Great Idea Arthur. Let me rephase it so I am clear. I will need a 67 ohm resister and I connect one end to the cable and the other to any metal part on the car. All I need is to turn the key half way to activate all gauges w/o running the car. If the gauge shows 80C, my sending unit is bad. If the gause still shows 60C, my gauge is shot.

BTW, I already got the T-stat out and it is at fully closed status. Boiling water test showed normal open and close for both stages.

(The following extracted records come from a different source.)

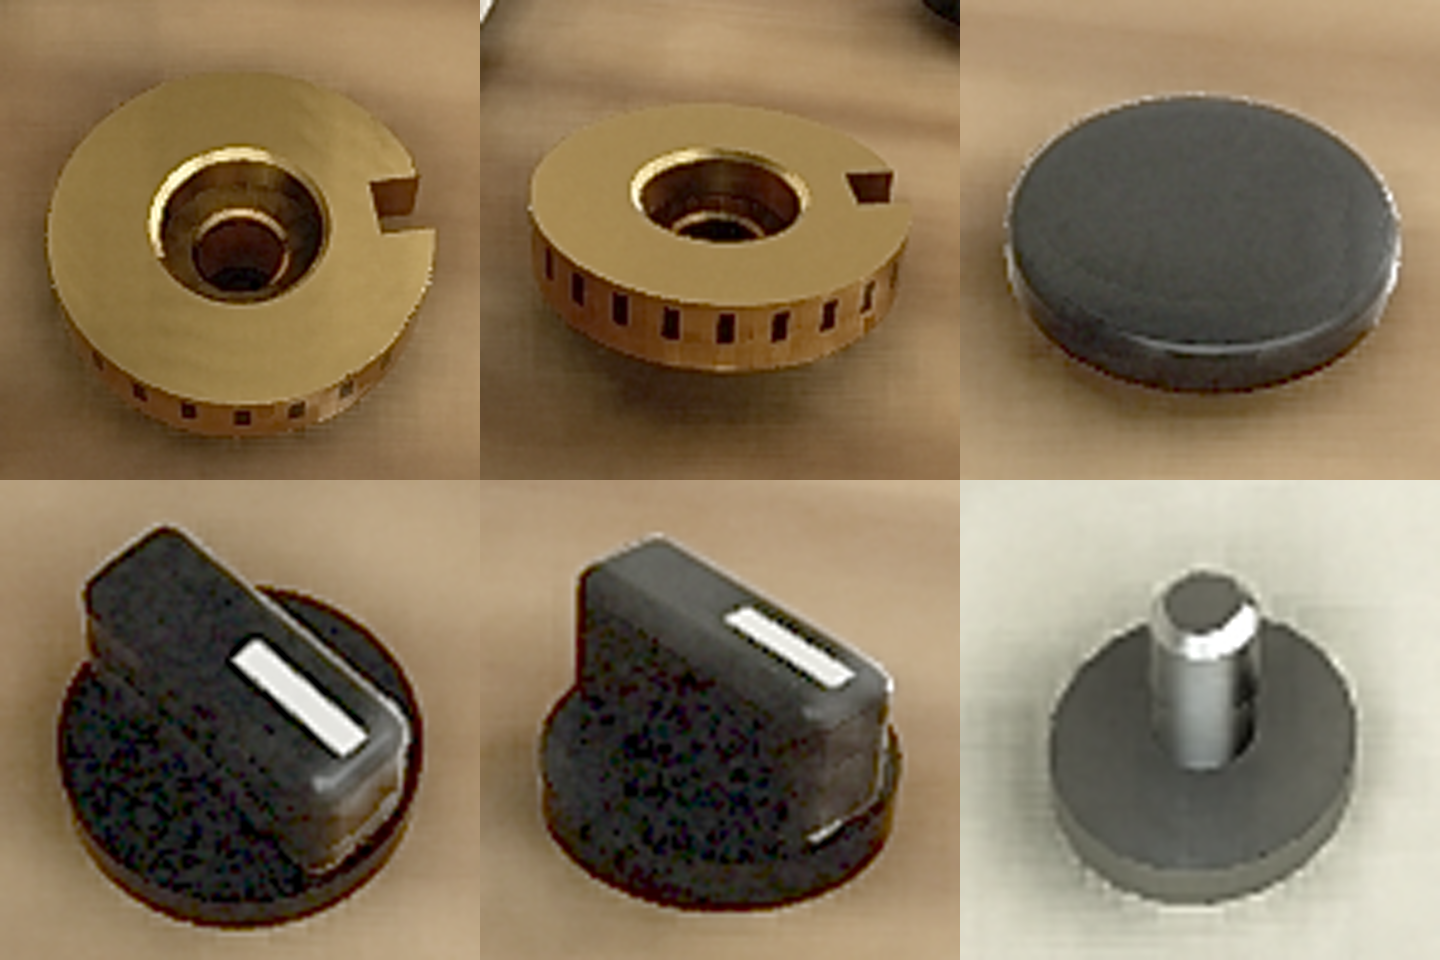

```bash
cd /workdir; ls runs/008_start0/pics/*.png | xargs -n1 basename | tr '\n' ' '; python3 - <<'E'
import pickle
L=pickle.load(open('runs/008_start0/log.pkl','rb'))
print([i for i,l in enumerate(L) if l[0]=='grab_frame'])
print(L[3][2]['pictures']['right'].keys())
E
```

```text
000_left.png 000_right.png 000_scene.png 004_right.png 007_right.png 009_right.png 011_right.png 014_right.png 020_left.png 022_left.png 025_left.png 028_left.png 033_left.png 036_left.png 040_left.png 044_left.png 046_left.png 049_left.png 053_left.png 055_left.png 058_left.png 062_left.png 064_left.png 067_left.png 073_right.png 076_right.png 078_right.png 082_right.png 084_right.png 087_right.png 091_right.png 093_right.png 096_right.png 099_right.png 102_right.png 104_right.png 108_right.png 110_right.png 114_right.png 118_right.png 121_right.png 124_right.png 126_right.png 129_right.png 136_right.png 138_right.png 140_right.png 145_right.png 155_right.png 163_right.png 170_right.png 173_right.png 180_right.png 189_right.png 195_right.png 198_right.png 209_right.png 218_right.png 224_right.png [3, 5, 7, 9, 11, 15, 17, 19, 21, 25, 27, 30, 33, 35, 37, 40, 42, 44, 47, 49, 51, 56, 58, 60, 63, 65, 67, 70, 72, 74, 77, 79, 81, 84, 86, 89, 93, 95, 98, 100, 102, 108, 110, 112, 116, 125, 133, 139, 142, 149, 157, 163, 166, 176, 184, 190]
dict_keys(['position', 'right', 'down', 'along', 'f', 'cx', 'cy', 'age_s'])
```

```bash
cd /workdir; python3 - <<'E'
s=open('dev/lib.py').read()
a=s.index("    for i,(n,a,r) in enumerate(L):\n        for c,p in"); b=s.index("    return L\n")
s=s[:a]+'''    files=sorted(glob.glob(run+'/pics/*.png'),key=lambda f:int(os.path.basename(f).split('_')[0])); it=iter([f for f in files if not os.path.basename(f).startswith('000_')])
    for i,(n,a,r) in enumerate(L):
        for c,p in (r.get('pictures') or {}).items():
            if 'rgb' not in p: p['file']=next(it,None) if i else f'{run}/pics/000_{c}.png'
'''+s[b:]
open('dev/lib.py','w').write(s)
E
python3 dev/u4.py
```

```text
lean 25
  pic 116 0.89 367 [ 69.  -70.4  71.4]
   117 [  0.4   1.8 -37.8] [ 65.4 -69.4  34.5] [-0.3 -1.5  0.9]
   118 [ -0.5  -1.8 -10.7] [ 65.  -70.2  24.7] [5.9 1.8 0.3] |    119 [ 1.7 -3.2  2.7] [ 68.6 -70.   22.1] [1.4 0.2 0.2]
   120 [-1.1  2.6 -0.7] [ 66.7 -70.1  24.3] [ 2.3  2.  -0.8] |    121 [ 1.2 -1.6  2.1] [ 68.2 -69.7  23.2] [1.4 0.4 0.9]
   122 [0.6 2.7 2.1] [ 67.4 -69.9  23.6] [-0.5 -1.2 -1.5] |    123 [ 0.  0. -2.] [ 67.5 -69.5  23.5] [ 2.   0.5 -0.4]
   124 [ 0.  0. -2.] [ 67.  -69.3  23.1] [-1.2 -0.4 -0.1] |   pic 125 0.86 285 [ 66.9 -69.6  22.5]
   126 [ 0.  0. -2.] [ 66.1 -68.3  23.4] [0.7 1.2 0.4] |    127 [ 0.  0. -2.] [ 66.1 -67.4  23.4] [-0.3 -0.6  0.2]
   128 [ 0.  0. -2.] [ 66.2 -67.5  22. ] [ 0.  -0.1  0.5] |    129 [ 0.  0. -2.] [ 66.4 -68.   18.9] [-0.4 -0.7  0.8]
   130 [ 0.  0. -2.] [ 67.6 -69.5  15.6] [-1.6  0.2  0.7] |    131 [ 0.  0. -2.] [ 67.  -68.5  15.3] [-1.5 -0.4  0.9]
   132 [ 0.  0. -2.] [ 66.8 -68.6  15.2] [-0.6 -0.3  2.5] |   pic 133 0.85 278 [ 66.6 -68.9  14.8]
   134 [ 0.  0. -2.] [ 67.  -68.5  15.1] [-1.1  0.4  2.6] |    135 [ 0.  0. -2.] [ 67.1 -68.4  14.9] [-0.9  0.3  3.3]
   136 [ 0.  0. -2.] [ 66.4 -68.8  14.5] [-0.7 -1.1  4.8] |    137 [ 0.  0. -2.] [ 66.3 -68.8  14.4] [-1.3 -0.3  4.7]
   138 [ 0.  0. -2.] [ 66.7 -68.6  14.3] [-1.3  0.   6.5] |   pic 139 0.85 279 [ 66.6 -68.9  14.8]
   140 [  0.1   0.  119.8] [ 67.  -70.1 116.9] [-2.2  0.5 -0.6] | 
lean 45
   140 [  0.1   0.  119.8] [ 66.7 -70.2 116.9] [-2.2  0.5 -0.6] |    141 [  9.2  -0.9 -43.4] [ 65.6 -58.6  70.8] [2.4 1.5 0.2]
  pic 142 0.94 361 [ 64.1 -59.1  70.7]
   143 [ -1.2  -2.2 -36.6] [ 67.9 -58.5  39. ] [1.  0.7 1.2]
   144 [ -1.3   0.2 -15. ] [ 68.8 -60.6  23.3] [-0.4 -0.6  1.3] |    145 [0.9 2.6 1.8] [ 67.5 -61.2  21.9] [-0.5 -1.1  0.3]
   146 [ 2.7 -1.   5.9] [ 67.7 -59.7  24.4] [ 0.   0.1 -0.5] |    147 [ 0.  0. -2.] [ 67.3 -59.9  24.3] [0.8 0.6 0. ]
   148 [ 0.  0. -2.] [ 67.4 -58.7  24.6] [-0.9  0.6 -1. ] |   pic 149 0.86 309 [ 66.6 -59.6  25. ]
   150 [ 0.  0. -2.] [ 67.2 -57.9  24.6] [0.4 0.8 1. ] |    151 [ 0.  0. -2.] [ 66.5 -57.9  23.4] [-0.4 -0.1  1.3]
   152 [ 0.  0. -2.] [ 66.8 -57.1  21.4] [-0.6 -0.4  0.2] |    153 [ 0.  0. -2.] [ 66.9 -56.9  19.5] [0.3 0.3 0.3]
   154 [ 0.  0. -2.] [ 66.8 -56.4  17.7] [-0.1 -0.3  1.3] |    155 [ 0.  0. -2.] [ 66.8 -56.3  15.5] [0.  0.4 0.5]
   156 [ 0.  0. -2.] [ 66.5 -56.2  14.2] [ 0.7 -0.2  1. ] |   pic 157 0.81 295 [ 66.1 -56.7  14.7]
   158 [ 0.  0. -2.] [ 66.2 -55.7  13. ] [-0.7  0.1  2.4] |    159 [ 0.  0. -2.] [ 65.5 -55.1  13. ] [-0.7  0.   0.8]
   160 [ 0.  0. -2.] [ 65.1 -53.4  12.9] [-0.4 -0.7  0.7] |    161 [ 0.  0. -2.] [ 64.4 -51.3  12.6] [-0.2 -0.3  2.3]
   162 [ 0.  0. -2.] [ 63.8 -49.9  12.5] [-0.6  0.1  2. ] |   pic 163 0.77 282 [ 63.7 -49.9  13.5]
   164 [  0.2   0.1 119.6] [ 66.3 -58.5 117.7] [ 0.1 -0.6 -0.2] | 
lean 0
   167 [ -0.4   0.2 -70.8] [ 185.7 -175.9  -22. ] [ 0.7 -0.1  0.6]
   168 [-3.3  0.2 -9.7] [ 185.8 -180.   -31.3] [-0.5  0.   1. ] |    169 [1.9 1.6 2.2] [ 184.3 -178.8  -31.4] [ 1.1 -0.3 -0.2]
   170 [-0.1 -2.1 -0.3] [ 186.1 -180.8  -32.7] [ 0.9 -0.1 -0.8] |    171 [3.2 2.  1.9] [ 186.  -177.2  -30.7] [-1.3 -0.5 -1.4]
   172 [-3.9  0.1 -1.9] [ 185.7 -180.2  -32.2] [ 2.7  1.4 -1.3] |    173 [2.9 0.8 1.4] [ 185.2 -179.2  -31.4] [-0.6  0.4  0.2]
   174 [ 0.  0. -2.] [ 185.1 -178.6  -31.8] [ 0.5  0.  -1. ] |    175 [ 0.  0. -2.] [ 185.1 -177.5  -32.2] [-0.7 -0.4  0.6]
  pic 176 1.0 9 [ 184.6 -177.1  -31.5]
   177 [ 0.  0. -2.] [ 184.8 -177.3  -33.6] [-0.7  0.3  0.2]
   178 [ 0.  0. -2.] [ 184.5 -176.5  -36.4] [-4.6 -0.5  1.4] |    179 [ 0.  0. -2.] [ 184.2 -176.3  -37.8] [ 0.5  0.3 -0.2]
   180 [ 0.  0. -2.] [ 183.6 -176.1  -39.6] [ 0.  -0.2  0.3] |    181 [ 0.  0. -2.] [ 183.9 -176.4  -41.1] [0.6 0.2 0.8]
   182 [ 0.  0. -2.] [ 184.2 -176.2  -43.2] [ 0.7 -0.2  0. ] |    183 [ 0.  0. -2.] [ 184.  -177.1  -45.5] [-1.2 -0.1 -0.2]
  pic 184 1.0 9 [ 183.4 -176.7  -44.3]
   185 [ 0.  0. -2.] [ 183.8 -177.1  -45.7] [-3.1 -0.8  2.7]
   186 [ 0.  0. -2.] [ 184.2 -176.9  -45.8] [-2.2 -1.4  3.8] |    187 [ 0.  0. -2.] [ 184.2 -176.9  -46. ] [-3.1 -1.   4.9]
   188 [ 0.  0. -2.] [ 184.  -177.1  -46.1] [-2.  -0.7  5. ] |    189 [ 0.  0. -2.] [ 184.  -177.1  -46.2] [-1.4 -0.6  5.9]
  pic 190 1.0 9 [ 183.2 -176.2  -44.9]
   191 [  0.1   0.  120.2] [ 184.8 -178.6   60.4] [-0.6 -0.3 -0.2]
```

Man, after doing all these work on this piece of *&^%$#@$%, I will be a decent mechanic. Probably make more money that way.

Arthur Dalton 09-26-2004 01:05 PM

Correct ..

You can also get a trimming resistor and set it to each chart resistance value [ [as measured w/ohm meter] and check the full range of the units, but that is over-kill...

Nautilus 09-27-2004 02:25 AM

Quote:

Originally Posted by Mike Murrell
If you had an air lock, you would be running hotter; not colder.

Are you sure?

I have a similar problem with my M103: warms quickly to 60C (mark between 40 and 80), runs like this practically all the time, only in stop & go traffic raises to 80C.

I supposed the gauge did not show correct temp - if I open the heat, it will blow hot air after 5-10 minutes of running. If coolant was cold, this should be impossible...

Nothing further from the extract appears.